It's not just Alexa who's listening in on your household and telephone conversations

Experts reveal sneaky way your phone listens in on your conversations - and how to stop it

It was long thought to be a myth and dismissed by big tech companies.

But experts have revealed how listening into your conversations has become a multi-billion dollar industry.

Earlier this week, a leak from a leading marketing firm appeared to confirm how companies use microphones on your smart devices to eavesdrop before selling the data to advertisers.

'You can be talking to one of your friends about going on a vacation to Portugal through a phone call, and then a day later or that same day, what do you see? An advertisement for a trip,' data security expert Andy LoCascio told DailyMail.com. 

The leak last week came from a pitch deck given by CMG, a marketing partner of Facebook, Amazon and Google.

The deck - which appears to have been made for prospective clients - detailed CMG's 'Active-Listening,' software, which collects data from people by listening in on their conversations.

Active-Listening software can be enabled through any app on an Android or iPhone, and other devices like smart home assistants can listen in too, LoCacio said.

What's more, these devices are listening practically all the time, not just when you're intentionally using your microphone to make a phone call or talk to Alexa, for example. 

'For most devices, there is no device state when the microphone is inactive. It is nearly always active when Siri is present on the device or any other voice activated assistant is present,' LoCascio said.  

Companies that want to capture your voice data and sell it often gain access to your microphone through apps. 

Typically, apps are granted permission to use your microphone through a clause 'buried in the myriad of permissions you accept when installing a new app,' he added. 

That means that many users are consenting to being tapped without even realizing it. 

'The problem is, the form of consent is an all-or-nothing Faustian bargain,' data privacy expert and consultant Sharon Polsky said.

'So many websites say 'we collect information from you and about you.

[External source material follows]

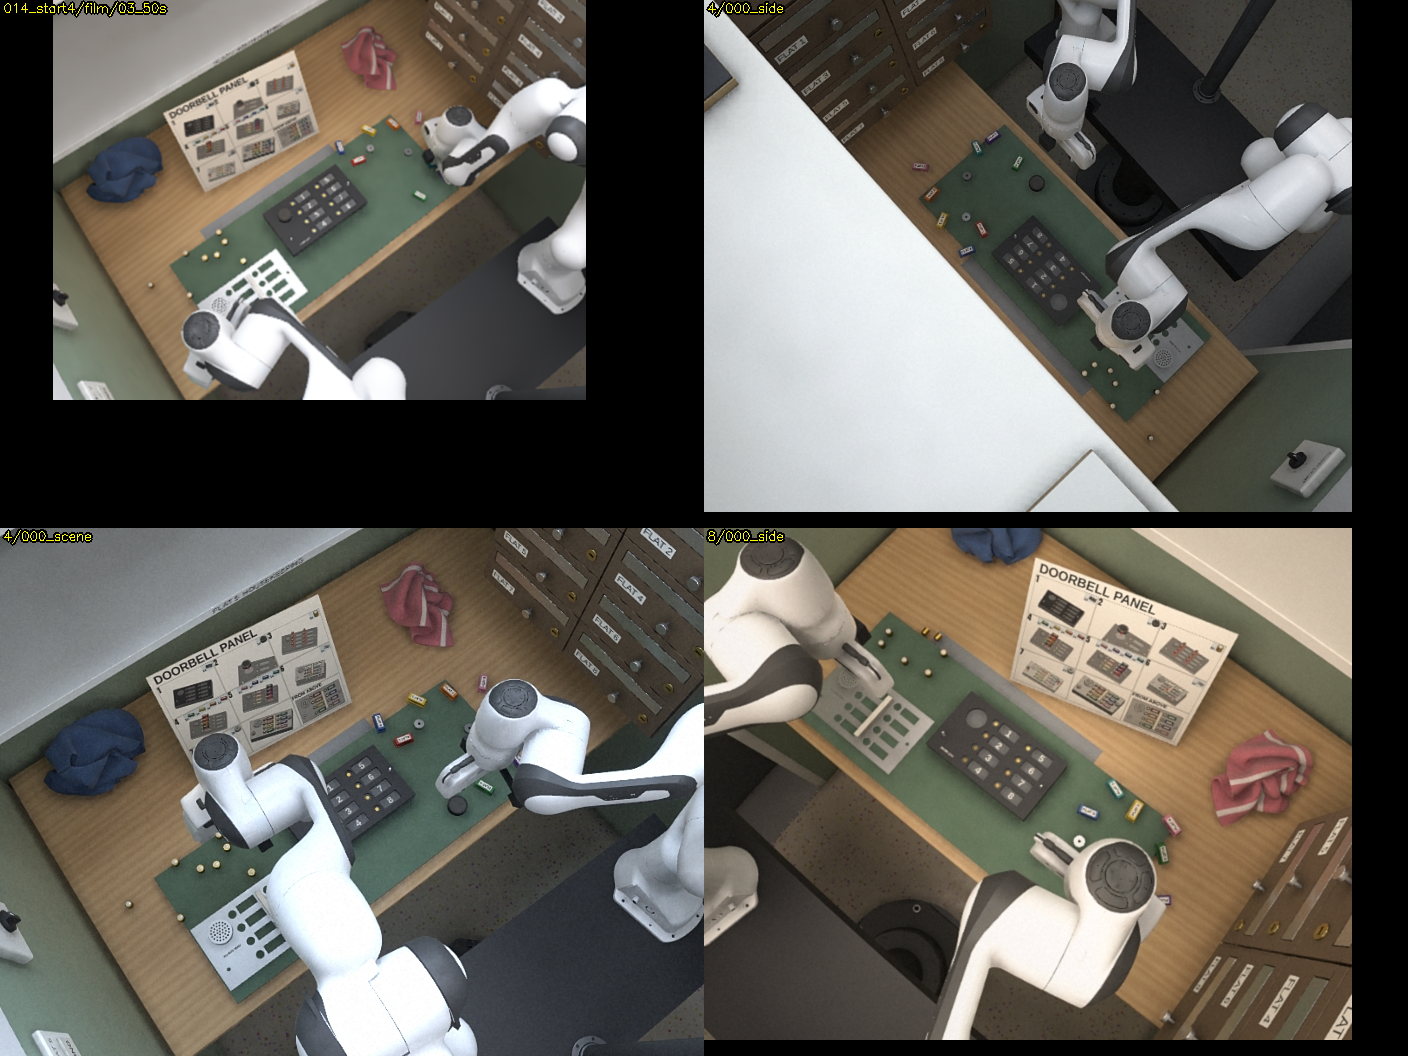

If you use our website, you've consented to everything that we do.' You have no way of opting out,' she added. 

LoCascio explained that this is how CMG and other companies are getting away with this even in states with wiretapping laws that prohibit recording somebody without their knowledge, like California.

'To be perfectly clear, there are no laws about this. If we give somebody permission to use the microphone on our device, and we click off all the other terms of service that none of us ever read, they can certainly use it,' LoCascio said. 

That lack of protective legislation has 'created an entire data broker industry that's now worth billions,' Polsky said. 

This industry's rapid growth is owed partly to the development of highly sophisticated large language models, like Chat GPT.

These extremely powerful AI tools have made it easier and faster for advertisers or other third parties to mine our voice data for valuable information, LoCascio noted.

'All I have to do is take one of those transcripts, drop it in the ChatGPT box, and then ask it a simple question. Like, 'please tell me what product and services I could market to somebody based on this conversation,' he explained.

Once that voice data is captured, it can be sold to advertisers to direct and inform their targeted marketing. But it can also be sold to other clients, who could be using it for entirely different reasons.

'They could be capturing those conversations for anything,' LoCascio said. 

'It's one thing to say they're doing it for ads, and they can claim that, but they sell that information blindly to other people. And they don't scrub it, so they basically sell an audio transcript,' he added.

Other examples of voice data purchasers include insurance companies, for the purpose of creating personalized insurance rates, and the federal government, Polsky said.

'One of the purchasers of our information - information about us - everything from our opinions, our predilections, our associations, our travel routes, is the government,' she said. 

And there are other insidious entities that want to get their hands on our voice data too, such as 'people from the dark web that want to profit from scamming us,' Polsky said. 

That means that sharing your social security number or other sensitive personal details could put you at risk of identity theft, LoCascio said.  

CMG is an American media conglomerate based in Atlanta, Georgia. The company provides broadcast media, digital media, advertising and marketing services, and it generated $22.1 billion in revenue in 2022. 

CMG did not respond to DailyMail.com's request for comment.